At the settlement conference, Paul walks in with famous personal injury attorney Mark Lanier, declining the settlement and proclaiming that they will see them in court. The movie's postscript tells the audience that in 2004, Attorney Lanier settled a lawsuit against one of the nation's largest medical supply manufacturers for over $150 million. "As a result, thousands of hospitals throughout the United States now use safety needles."

== Cast ==
- Chris Evans as Atty. Michael David 'Mike' Weiss - Drug addict partner
- Mark Kassen as Atty. Paul Danziger - Family man partner
- Marshall Bell as Jeffrey Dancort - Safetypoint needle inventor
- Michael Biehn as Red - Vicky's friend and former employee of Thompson Needle
- Vinessa Shaw as Vicky Rogers - Nurse with AIDS
- Jesse L. Martin as Atty. Daryl King friend
- Brett Cullen as Nathaniel Price - Attorney for United Medical group
- Kate Burton as Senator O'Reilly
- Erinn Allison as Kim Danziger - Paul's pregnant wife
- Roxanna Hope as Sylvia - Legal secretary
- Jennifer Blanc as Stephany - Price employee
- W. Mark Lanier as himself - Plaintiff trial attorney
- Austin Stowell as ER Medic

== Production ==
The original story was written by Danziger. Filming began on February 10, 2010, in Texas. The film was directed by Adam Kassen and Mark Kassen. Adam Kassen was quoted as saying, "From the moment we heard about this story, we connected to what it says about the current state of our medical industry and the flawed hero that tries to fix it." The director dedicated the film to the real life attorney Michael David Weiss who died in 1999 of a drug overdose at age 32.

== Release ==
After the film premiered at the 2011 Tribeca Film Festival, Millennium Films acquired the distribution rights. It had a limited release on September 23, 2011, and played in five theaters. The total domestic gross was $68,945.

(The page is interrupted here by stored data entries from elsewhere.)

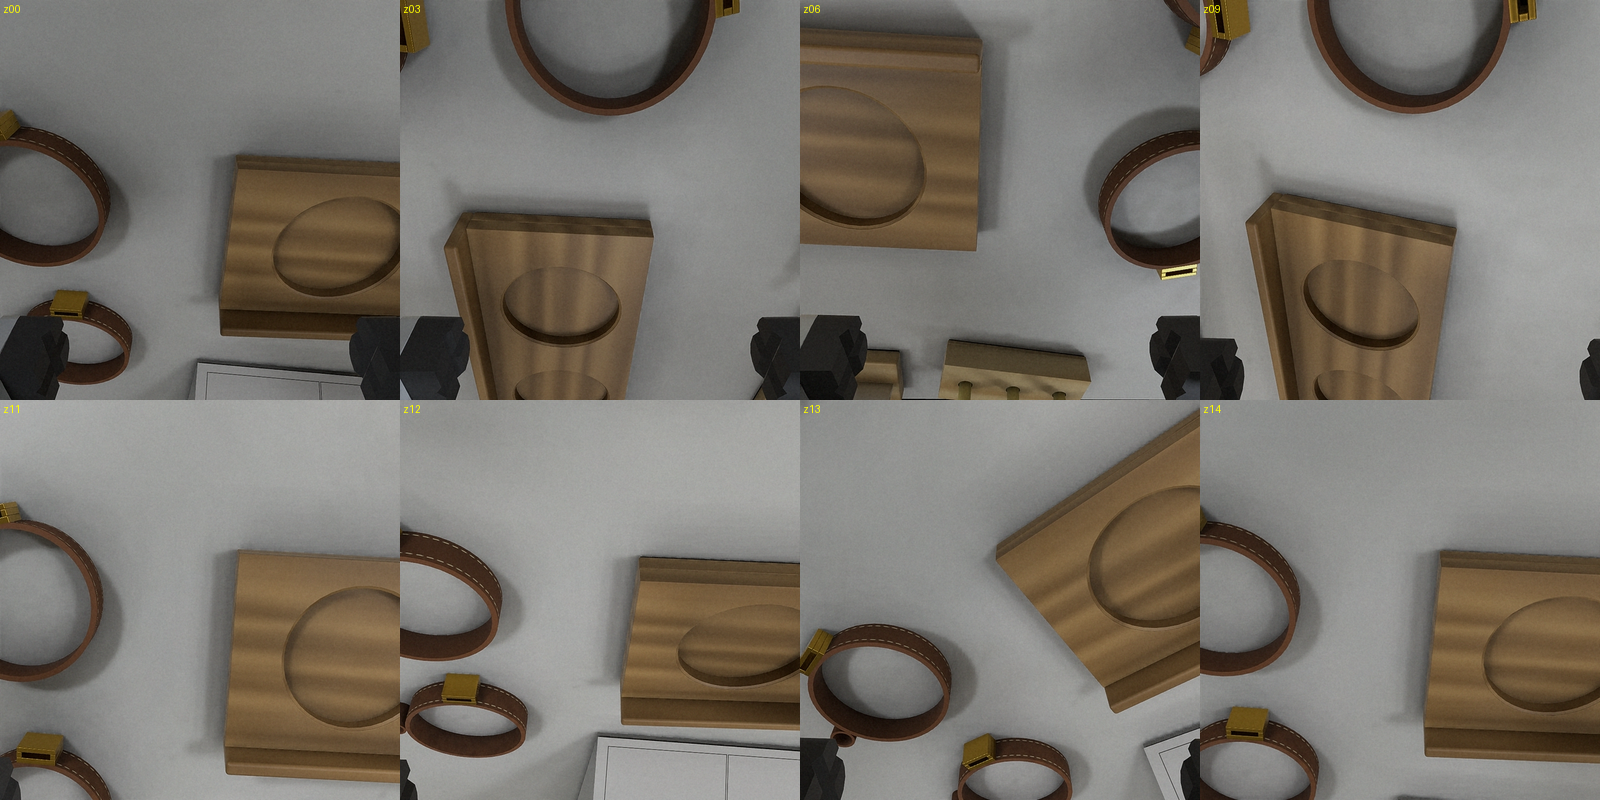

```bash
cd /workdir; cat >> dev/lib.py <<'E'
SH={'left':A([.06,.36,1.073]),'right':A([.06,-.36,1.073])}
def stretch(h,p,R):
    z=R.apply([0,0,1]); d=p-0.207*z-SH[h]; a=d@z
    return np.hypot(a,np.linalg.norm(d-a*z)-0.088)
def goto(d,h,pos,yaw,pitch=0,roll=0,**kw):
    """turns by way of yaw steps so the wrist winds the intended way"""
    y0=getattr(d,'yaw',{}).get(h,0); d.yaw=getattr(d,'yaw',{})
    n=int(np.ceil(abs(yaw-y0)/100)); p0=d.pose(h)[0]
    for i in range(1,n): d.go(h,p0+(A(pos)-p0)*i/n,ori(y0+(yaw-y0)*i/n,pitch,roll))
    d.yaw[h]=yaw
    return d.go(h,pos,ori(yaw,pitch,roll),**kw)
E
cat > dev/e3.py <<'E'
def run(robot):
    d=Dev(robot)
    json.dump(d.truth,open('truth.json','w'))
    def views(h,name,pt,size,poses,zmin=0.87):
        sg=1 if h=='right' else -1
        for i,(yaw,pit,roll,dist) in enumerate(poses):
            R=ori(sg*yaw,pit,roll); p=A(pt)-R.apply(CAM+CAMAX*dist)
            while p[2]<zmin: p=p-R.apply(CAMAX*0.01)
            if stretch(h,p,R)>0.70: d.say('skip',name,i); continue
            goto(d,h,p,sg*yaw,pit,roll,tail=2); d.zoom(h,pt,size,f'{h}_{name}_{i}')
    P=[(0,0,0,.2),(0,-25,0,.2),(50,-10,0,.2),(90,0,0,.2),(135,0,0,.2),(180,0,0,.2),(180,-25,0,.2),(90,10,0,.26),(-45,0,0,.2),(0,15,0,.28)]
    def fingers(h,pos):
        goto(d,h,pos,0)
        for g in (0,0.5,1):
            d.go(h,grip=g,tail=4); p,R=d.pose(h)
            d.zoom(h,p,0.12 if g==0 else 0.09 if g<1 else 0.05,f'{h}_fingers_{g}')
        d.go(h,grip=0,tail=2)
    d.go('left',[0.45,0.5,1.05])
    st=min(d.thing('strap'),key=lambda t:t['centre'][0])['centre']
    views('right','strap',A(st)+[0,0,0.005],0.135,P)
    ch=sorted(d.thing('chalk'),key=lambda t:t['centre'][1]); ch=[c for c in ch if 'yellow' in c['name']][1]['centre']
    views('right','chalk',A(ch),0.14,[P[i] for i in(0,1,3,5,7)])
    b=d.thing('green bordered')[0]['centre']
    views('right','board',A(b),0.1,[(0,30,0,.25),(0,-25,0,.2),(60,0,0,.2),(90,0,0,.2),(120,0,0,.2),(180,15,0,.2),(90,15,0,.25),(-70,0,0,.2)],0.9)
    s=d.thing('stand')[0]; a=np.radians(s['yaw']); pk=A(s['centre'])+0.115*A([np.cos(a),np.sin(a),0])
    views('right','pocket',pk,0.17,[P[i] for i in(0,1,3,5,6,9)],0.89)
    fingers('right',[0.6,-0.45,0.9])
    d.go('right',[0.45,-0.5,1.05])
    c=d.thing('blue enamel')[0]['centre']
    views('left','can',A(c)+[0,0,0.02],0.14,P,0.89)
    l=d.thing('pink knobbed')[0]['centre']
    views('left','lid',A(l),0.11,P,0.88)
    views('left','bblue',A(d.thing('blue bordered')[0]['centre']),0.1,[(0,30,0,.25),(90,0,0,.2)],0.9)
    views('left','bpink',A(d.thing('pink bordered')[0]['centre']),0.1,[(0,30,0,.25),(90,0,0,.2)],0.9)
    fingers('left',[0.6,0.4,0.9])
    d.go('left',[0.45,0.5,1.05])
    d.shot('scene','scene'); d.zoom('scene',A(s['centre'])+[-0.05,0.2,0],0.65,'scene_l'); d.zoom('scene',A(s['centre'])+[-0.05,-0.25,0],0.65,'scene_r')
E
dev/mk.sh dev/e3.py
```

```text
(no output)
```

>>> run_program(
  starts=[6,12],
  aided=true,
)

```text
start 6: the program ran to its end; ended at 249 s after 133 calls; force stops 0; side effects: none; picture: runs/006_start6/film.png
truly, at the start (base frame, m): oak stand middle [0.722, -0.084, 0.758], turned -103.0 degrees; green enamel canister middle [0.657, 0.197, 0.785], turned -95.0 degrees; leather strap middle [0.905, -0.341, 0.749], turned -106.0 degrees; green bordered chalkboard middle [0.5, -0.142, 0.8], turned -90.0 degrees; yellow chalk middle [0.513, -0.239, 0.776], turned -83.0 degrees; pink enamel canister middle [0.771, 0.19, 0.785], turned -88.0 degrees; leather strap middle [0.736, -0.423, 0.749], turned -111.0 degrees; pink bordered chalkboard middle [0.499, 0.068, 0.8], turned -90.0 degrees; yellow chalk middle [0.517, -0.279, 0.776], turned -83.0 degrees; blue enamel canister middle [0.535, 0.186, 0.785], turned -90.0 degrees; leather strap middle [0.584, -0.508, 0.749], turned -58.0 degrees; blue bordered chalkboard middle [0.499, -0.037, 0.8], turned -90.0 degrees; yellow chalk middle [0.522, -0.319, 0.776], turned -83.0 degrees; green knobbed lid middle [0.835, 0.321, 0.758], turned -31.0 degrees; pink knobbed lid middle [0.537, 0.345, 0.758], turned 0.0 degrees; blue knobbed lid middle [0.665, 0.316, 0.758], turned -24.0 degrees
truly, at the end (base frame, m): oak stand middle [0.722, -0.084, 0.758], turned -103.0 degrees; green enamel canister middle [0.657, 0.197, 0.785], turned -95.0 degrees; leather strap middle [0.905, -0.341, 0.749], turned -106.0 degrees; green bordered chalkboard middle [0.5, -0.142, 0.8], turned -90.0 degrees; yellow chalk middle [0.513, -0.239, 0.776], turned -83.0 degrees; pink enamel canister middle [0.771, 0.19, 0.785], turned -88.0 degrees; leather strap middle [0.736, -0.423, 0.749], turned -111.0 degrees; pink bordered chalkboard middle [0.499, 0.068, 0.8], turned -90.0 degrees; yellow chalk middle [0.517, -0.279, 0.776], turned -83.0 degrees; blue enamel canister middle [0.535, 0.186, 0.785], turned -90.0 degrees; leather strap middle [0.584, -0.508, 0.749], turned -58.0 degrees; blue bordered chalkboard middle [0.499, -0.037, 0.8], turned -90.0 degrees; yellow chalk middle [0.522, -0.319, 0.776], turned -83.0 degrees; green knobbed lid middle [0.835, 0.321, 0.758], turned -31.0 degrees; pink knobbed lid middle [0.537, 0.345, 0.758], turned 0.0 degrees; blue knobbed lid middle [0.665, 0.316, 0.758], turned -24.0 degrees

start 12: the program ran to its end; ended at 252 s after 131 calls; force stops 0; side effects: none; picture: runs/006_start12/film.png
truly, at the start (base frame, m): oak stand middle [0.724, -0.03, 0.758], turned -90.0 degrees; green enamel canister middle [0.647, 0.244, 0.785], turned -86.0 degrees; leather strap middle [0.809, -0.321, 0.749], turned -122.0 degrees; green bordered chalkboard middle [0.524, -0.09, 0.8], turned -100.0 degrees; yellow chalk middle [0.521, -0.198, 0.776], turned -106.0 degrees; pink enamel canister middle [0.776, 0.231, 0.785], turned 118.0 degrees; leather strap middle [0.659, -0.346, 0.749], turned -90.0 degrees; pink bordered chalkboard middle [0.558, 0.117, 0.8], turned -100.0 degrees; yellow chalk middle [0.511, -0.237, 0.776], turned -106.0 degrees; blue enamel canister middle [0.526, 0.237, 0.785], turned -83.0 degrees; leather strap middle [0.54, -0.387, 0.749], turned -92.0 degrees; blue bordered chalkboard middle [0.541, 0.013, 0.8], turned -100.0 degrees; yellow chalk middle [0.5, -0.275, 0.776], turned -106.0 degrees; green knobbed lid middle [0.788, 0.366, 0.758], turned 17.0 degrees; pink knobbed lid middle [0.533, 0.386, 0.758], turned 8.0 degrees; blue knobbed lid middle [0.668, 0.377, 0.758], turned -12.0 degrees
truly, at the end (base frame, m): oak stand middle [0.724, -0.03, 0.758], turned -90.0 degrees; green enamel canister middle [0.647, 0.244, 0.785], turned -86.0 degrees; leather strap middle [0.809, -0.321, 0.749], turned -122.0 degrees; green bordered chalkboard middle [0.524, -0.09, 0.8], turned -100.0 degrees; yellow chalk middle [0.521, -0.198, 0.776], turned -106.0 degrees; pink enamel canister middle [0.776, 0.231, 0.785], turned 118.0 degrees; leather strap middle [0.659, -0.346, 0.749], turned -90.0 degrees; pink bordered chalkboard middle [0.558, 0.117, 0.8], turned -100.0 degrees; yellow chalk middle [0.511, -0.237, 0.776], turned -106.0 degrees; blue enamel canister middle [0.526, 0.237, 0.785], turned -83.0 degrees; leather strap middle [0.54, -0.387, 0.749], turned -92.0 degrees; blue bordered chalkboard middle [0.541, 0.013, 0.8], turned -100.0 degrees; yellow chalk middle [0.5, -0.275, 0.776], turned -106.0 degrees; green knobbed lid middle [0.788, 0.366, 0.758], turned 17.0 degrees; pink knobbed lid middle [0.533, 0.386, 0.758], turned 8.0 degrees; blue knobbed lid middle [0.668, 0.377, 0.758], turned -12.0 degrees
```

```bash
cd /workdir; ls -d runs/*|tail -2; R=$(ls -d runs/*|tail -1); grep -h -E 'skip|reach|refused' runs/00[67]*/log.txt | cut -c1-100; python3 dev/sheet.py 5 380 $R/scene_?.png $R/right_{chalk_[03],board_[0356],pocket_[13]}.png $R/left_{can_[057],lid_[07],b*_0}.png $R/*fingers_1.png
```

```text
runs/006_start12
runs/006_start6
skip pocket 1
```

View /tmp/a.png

Puncture was released on DVD and Blu-ray on January 3, 2012. The film promotes safe needle use worldwide.

== Reception ==
Rotten Tomatoes, a review aggregator, reports that 51% of 41 surveyed critics gave the film a positive review, and the average rating was 5.6/10; the site consensus reads: "There's a compelling story at the heart of Puncture but viewers will have to pierce through the formulaic storytelling to find it." Metacritic rated it 54/100 based on 17 reviews.

Roger Ebert rated it 3/4 stars and wrote that Evans' performance upstages the issues raised in the film. On Evans' performance, Ebert writes, "Electrifying in the role, Evans reminds me of other great out-of-control druggies played by Al Pacino and Nicolas Cage. A movie like this is a reminder that box-office success can be unfair and limiting to gifted young actors."

Kirk Honeycutt of The Hollywood Reporter wrote, "The film is chock-a-block with extraordinary performances and no one will fault the filmmaking either. This is a well-made movie, make no mistake. It just suffers from a dysfunctional hero." Ronnie Scheib of Variety wrote, "Though conceptually intriguing, the mix of downward drug spiral with uphill struggle for good never really coalesces." Jeannette Catsoulis of The New York Times wrote, "Notable at least in part for its fumbled potential, this health-care-industry melodrama possesses all the right ingredients: an idealistic young lawyer, a corrupt corporate villain and a sympathetic victim. It just fails to assemble them into a compelling whole."